Alex A. Ormaza
06/17/2005
It's a common assumption that every Hispanic looking male sitting
in front of a Seven Eleven to get a job is an illiterate, undocumented
migrant, whose family is still in a poor village on the so called
Third World. Surprise, surprise!
A new report from the Pew Hispanic Center shows that, in reality,
most of the unauthorized population lives in families, a quarter has
at least some college education and that illegal workers can be found
in many sectors of the US economy, and not only in manual labor in
agriculture or construction.
“Not all of the unauthorized population fits the stereotype
of a poorly educated manual laborer,” Jeffrey S. Passel, author
of the report, said.
The report, titled “Unauthorized Migrants: Numbers and Characteristics,”
offers a portrait of that population in unprecedented detail by examining
family composition, educational attainment, income and employment.
According to the report as of March 2004, 13.9 million persons, 4.7
million children, live in families in which the head of household
or the spouse is an unauthorized migrant. Some 3.2 million are US
citizens by birth but live in “mixed status” families,
where generally children are Americans and parents are unauthorized
aliens.
“The large number of US citizen children born to parents with
no legal status highlights one of the thorniest dilemmas in developing
policies to deal with the unauthorized population,” said Roberto
Suro, director of the Pew Hispanic Center, a nonpartisan research
center based in Washington DC.
At least 6.3 million unauthorized workers were employed as of March
2004, comprising 4.3 percent of the civilian labor force, the report
finds. Since 1986 it has been illegal for employers to hire workers
lacking proof of proper immigration status.
While 3 percent of unauthorized workers are employed in agriculture,
33 percent have jobs in service industries and substantial shares
can be found in construction and extractive occupations (16%) and
in production, installation and repair (17%).
Overall, unauthorized migrants are less educated than other sectors
of the population with 49 percent having not completed high school,
compared with 9 percent of the native-born and 25 percent of legal
immigrants. Nonetheless, a quarter of the unauthorized have at least
some college education and another quarter have finished high school.
Since the mid-1990s the number of unauthorized migrants arriving in
the United States has exceeded the number of new legal immigrants.
In recent years some 700,000 unauthorized migrants have arrived annually,
compared with about 610,000 legal immigrants.
The head of the US Border Patrol reported on June 7 that his agency
detained a record number of people who were not Mexican trying to
illegally cross the US southern border into the country.
"The United States continues to experience a rising influx in
other than Mexican nationals illegally entering the country,"
Border Patrol Chief Daniel Aguilar told a US Senate Committee.
In 2004 US officials repatriated some 160,000 foreign illegal immigrants,
said Wesley Lee with the Department of Homeland Security.

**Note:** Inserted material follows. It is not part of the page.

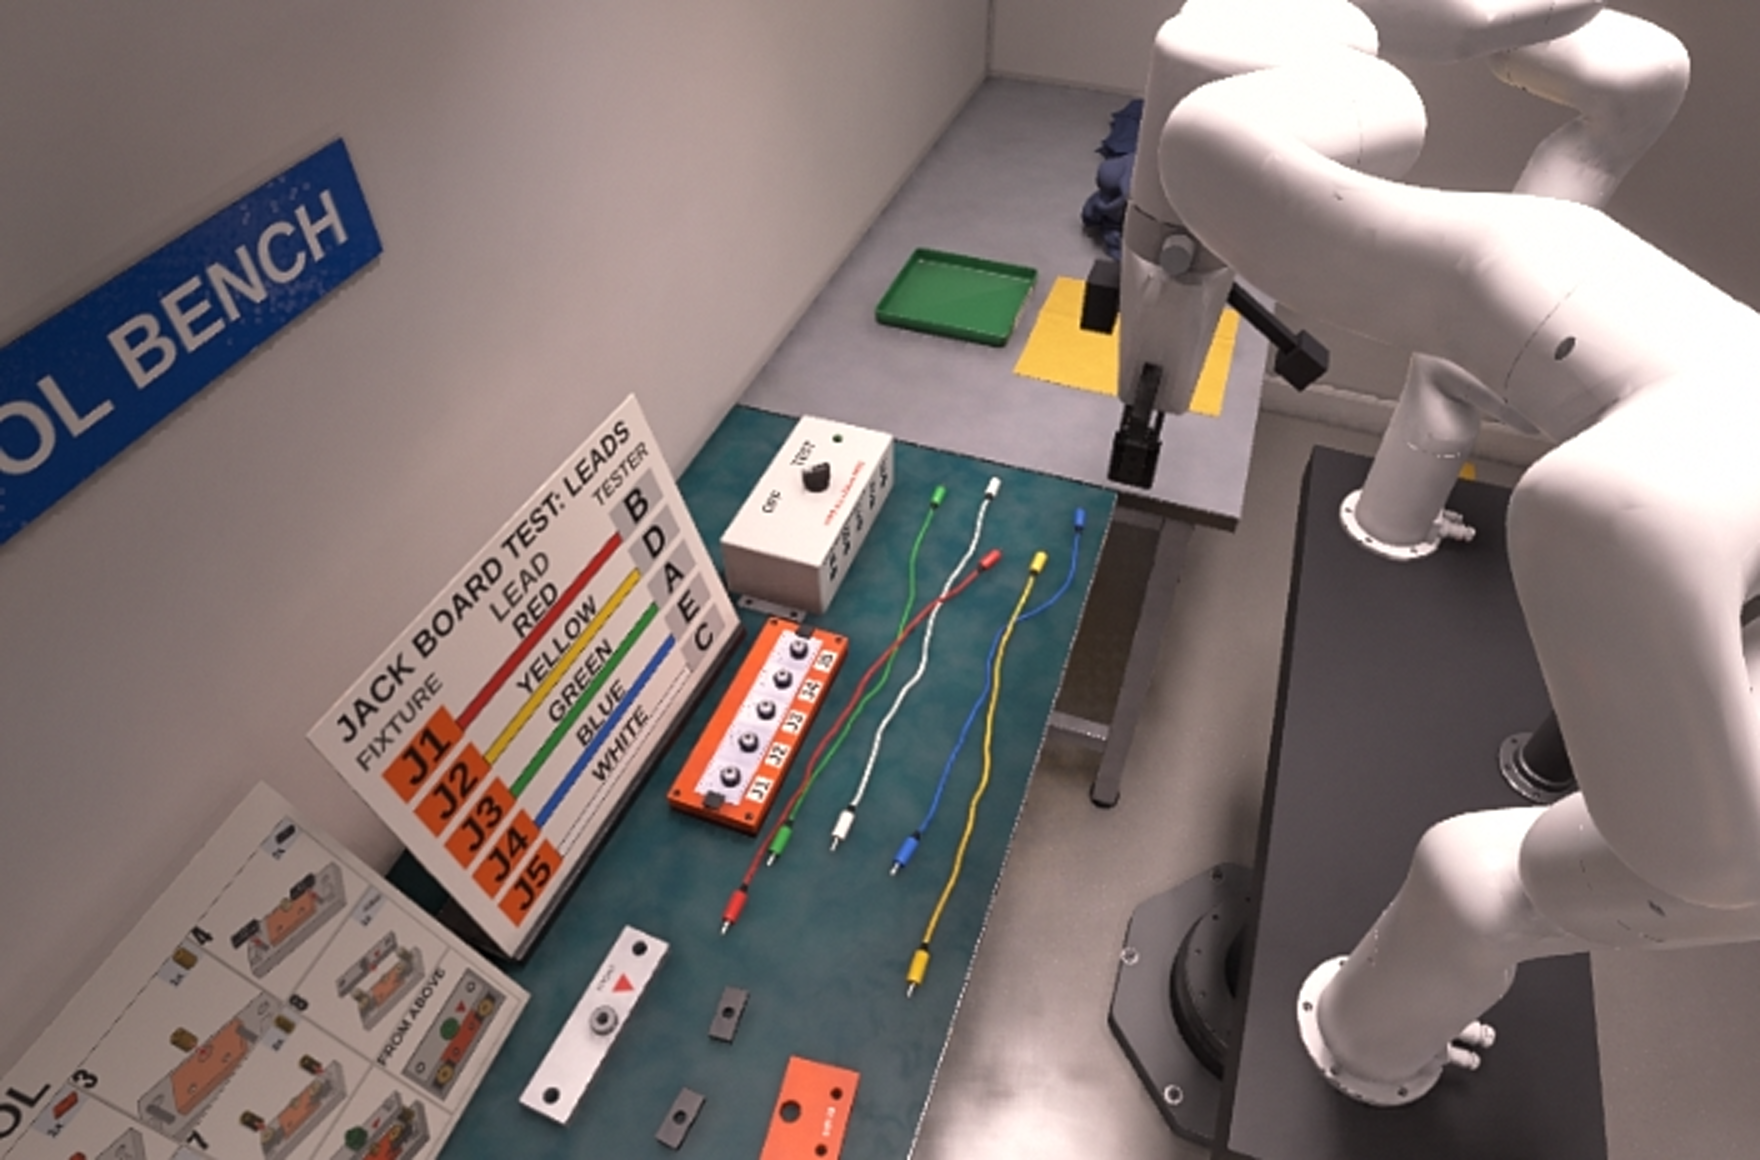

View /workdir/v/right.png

As of April 30 DHS had repatriated 75,510 foreigners for fiscal year
2005 -- which ends September 31 -- of which more than 45,000 had criminal
records, she said.
US officials did not give a breakdown by country of the non-Mexicans
caught at the border, but in the past most have come from Central
and South America.
According to the Pew's report, the education level of unauthorized
migrants arriving in recent years is higher than the levels of those
who have been in the country for a decade or more.